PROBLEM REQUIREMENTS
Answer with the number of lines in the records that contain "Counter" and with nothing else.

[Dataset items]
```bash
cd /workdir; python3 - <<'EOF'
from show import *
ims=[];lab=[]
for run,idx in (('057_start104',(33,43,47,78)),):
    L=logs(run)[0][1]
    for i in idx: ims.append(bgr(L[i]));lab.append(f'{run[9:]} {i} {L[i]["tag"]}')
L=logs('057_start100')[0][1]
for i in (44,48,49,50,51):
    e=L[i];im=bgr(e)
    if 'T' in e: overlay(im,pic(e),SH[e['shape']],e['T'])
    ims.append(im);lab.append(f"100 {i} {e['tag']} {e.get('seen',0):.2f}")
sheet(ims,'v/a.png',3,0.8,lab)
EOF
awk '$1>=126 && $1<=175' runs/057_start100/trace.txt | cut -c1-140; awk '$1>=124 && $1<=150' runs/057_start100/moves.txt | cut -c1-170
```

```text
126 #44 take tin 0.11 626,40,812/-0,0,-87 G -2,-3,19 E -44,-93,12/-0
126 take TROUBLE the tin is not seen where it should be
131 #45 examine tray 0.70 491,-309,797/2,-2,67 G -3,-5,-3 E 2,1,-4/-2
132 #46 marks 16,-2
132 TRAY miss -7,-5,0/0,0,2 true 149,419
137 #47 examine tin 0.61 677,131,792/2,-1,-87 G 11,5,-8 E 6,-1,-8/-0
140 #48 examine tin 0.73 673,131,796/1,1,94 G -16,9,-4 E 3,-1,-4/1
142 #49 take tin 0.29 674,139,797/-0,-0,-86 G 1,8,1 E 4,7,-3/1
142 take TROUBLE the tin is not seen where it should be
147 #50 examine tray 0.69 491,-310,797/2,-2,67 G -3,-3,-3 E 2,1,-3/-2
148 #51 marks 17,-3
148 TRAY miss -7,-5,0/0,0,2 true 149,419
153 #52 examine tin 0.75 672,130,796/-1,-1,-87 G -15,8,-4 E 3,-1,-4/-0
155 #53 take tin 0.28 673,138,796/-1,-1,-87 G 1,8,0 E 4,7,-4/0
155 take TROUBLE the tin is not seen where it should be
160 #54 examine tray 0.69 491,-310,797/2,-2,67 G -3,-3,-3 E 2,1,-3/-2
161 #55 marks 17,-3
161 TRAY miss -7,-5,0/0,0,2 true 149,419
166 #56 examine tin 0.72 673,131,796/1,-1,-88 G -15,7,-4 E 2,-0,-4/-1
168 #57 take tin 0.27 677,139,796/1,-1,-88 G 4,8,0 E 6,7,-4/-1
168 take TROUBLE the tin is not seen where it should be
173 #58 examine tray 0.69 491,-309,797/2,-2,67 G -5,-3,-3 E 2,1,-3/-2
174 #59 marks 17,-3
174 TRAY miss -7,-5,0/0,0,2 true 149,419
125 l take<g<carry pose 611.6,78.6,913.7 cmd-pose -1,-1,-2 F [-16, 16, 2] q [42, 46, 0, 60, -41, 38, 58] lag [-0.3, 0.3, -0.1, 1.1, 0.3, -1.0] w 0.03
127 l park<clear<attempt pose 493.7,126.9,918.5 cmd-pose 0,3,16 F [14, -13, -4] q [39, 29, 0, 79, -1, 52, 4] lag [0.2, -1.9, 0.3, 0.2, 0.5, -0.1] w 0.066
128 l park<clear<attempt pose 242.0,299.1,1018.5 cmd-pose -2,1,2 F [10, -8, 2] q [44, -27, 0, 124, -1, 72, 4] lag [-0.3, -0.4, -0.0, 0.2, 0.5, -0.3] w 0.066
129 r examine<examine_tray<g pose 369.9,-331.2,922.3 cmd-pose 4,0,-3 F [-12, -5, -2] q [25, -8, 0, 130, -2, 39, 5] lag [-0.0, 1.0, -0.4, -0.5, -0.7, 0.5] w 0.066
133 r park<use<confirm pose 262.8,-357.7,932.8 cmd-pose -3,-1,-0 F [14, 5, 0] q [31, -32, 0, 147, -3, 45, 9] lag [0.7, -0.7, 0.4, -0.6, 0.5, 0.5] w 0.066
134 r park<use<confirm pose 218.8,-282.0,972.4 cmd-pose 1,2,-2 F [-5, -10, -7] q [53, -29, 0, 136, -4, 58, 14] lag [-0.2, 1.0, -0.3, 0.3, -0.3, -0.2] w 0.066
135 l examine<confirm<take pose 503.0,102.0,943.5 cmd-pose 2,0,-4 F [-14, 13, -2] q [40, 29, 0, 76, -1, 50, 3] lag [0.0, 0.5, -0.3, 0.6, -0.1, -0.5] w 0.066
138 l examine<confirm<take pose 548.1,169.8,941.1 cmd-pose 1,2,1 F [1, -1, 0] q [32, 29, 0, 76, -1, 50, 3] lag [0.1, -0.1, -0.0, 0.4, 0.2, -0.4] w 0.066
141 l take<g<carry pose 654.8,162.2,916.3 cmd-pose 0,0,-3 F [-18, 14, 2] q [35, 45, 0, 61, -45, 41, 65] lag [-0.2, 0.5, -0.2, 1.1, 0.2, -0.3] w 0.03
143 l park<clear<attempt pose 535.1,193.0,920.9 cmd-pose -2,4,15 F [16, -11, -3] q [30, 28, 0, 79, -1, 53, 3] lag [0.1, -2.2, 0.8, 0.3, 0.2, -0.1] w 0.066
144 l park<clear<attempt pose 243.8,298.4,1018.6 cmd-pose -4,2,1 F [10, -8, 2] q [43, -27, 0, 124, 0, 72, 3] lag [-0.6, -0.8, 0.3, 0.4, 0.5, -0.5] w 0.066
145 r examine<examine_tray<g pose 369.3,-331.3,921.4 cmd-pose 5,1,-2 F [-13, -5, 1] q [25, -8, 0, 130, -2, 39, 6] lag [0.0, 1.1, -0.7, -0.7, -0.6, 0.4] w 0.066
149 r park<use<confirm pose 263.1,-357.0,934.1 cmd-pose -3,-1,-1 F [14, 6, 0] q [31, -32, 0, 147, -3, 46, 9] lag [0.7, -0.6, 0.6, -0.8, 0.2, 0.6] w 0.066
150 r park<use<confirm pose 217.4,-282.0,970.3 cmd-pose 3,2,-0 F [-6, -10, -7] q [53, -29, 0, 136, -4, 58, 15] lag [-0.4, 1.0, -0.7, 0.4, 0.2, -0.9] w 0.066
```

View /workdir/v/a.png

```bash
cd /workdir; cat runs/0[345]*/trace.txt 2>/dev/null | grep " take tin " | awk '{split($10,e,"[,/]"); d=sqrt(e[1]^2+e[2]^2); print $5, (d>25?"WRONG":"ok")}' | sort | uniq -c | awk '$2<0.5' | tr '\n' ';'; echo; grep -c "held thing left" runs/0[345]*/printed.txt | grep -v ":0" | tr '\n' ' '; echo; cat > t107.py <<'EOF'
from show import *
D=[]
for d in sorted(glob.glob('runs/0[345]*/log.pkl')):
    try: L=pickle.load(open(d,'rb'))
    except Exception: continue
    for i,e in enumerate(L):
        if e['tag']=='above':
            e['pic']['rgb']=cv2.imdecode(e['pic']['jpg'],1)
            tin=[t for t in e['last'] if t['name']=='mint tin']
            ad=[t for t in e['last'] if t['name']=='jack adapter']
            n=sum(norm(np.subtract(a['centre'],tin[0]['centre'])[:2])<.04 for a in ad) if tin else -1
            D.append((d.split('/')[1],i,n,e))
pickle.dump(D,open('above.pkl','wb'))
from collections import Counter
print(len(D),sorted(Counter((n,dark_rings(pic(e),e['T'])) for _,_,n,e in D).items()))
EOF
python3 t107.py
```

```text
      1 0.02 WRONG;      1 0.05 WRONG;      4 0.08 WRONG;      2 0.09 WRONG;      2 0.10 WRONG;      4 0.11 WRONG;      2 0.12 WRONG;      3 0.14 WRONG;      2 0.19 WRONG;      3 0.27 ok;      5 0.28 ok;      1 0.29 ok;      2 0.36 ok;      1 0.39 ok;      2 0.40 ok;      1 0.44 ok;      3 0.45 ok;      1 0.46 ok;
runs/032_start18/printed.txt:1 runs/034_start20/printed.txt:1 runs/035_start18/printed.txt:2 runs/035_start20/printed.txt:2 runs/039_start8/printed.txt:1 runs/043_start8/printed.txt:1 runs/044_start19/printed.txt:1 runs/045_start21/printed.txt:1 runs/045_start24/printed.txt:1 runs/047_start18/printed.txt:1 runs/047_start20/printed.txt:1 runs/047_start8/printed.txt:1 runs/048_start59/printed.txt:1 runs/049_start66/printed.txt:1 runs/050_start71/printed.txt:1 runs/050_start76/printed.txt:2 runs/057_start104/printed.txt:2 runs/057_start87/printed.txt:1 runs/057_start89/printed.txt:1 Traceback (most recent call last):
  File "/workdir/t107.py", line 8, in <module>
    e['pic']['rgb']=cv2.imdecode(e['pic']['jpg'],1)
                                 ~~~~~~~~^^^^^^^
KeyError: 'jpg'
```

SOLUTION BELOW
2